Crise na aviação civil mundial será superada, afirma Ozires

Gilmar Dias
| Tempo de leitura: 3 min

A aviação civil mundial vai superar a crise deflagrada pelos atentados às torres do World Trade Center, em Nova York. A afirmação é do presidente da maior companhia aérea brasileira, a Varig, Ozires Silva. Bauruense nato, Ozires participou, terça-feira, do seminário Educação Brasileira e Responsabilidade Social das Empresas, patrocinado pelo Centro de Integração Empresa-Escola (CIEE). Antes de se dirigir ao Teatro Municipal, sede do evento, ele concedeu a seguinte entrevista ao Jornal da Cidade:

Jornal da Cidade - A aviação civil e o mundo não são mais os mesmos depois dos atentados terroristas de Nova York e Washington. Qual é o futuro da aviação civil depois do trágico dia 11 de setembro?Ozires Silva - Isso surpreendeu a todos nós. A violência não tem limites. Mentes doentias podem produzir coisas dessa natureza. É difícil compreender como pessoas podem matar tanta gente sem conhecer, sem saber quem são. Em particular, a área da aviação foi o grande alvo. Um pacífico avião comercial transportando pessoas se transformou numa arma usada por pessoas dominadas pelo fanatismo. O impacto será muito grande. O transporte aéreo é algo que veio ao mundo para ficar. Pode variar o avião, pode variar a companhia, pode variar as pessoas, mas o transporte aéreo será absolutamente requerido no futuro. E só espero que consigamos superar os problemas todos que isso causou, dentre os quais o receio dos passageiros, da insegurança, dos aumentos de custos, das críticas que foram levantadas. Acho que vamos precisar de muita compreensão de todos.

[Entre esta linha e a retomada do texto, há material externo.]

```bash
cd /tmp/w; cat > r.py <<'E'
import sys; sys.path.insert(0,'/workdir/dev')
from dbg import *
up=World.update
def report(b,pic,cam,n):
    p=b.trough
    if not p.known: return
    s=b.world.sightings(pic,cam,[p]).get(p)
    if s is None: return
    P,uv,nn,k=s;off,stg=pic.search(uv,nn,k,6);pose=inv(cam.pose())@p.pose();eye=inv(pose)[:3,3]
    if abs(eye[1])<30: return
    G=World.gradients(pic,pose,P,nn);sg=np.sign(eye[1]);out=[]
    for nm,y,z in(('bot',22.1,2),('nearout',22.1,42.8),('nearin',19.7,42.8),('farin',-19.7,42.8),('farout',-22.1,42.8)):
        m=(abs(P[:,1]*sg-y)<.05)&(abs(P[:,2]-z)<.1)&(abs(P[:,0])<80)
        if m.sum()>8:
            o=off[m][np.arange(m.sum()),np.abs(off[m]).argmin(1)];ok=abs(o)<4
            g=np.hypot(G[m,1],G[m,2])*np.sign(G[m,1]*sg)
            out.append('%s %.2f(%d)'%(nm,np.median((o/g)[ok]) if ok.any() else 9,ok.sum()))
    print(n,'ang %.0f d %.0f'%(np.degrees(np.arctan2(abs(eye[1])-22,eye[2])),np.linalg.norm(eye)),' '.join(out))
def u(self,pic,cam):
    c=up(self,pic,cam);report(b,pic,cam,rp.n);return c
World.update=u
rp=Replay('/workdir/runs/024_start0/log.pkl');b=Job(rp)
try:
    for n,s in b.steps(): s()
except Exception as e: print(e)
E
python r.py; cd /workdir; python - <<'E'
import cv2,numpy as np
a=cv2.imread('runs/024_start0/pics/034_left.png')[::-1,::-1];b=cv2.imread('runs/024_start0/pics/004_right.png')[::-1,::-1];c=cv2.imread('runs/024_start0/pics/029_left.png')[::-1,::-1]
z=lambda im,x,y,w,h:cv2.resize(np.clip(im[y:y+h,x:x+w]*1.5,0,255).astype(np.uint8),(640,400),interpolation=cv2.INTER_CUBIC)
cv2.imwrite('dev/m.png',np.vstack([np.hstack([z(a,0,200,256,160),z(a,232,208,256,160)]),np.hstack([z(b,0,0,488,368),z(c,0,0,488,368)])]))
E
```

JC - O senhor está na aviação há 53 anos. Na sua opinião, os terroristas que assumiram o controle dos quatro aviões envolvidos no atentado do último dia 11 foram bem treinados?Ozires - Bem treinados não precisa. Mas, eu diria treinados e familiarizados com avião. Quanto a isso não há a menor dúvida. Treinados, inclusive, com assessoria de pessoal que entende de aerodinâmica. Fazer uma colisão de propósito com um avião envolve certos conhecimentos aerodinâmicos que os pilotos, em geral, não tem. No avião, no fundo, a única coisa que a gente tem que fazer é conhecer os seus sistemas e o resto é pé e mão. E pé e mão a gente aprende em Paulistinha (modelo de avião), em aviões menores.

JC - O usuário de avião, de um modo geral, ficou receoso de utilizar o transporte áereo depois dos atentados. No senhor, particularmente, que passa boa parte do tempo nos céus do Brasil e do mundo, qual foi a sensação ao pisar num avião após os atentados. Foi de medo?Ozires - Absolutamente não. Dentre todos os meios de transportes disponíveis no mundo o avião é o mais seguro e só perde para o elevador. Eu acho que as pessoas deviam fazer o sinal da cruz não só ao entrar no avião, mas quando entram num automóvel, num ônibus, antes de pilotar uma motocicleta, onde o próprio condutor é o paralama. As pessoas não devem ter medo. A aviação civil é um trabalho extraordinário. Acho que essa segurança do avião, hoje, é um tributo à capacidade humana de criar produtos confiáveis. É tão raro um acidente de avião que quando ocorre um lá na Indochina dá manchete de jornal em Bauru.

JC - As companhias áereas já falam em pilotos armados, em blindagem de cabines. O senhor acha que essas medidas vão colaborar para aumentar a segurança dos vôos?Ozires - Eu creio que nada disso vai funcionar. Se eu fosse o piloto, qual seria meu comportamento ao saber que está havendo um massacre lá fora e estou preso na cabine blindada? As pessoas normais não reagem favoravelmente a isso. Eu diria que a coisa não pode ser feita com paranóia, mas com bastante racionalismo. Nós temos que tomar as medidas preventivas e operacionais necessárias.